Somnath Hore's body of work is of a very special pain and torment. The humanity and sheer brilliance of his work, which infuse the essays contained in this volume edited by Nanak Ganguly, may be traced in some measure to the conditions of the epoch he lived in. In fact it is difficult to measure an intense career that spans over sixty years. These essays by different writers of repute reflect though his talent and enduring love to humanity. The volume also include Hore's own essay first published in Seagull Foundation for Arts catalogue of 'Wounds', an exhibition in 1992 providing compelling insights into his preoccupations, ideology and the making of his language. Each of the following rubrics considers his great career, in order that moves not necessarily from the simplest to the most complex, and among the perspicacious lovers of the equivalence, in the form of this book, between the visible and its nominal inverse. Hore to be sure, often trafficked in the violence of a depicted scene; spectacles of bestiality, mutilations and horror.
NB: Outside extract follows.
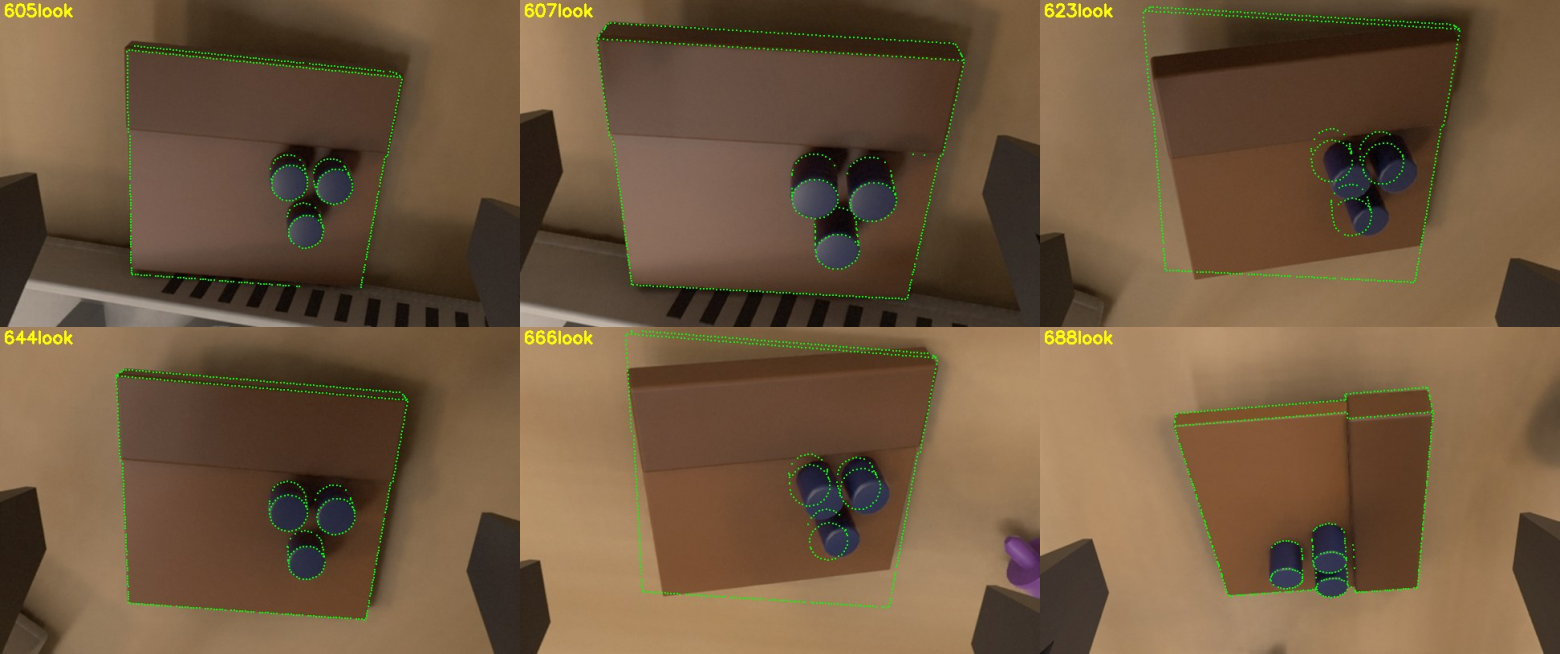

But these are overly facile detours, detours that the artist himself judged severely and condemned. His refusal in his work to employ fixed categories, such as genres, to explain human action both at the individual and social level also rose from his personal experiences- it is a violence of reaction and expression, a scream rent from terror; a residual vision he witnessed. It is an understanding of human predicament that took shape from encountering the wars, the Japanese bombings and man- made famine he experienced early in his childhood in 1942 and 1943.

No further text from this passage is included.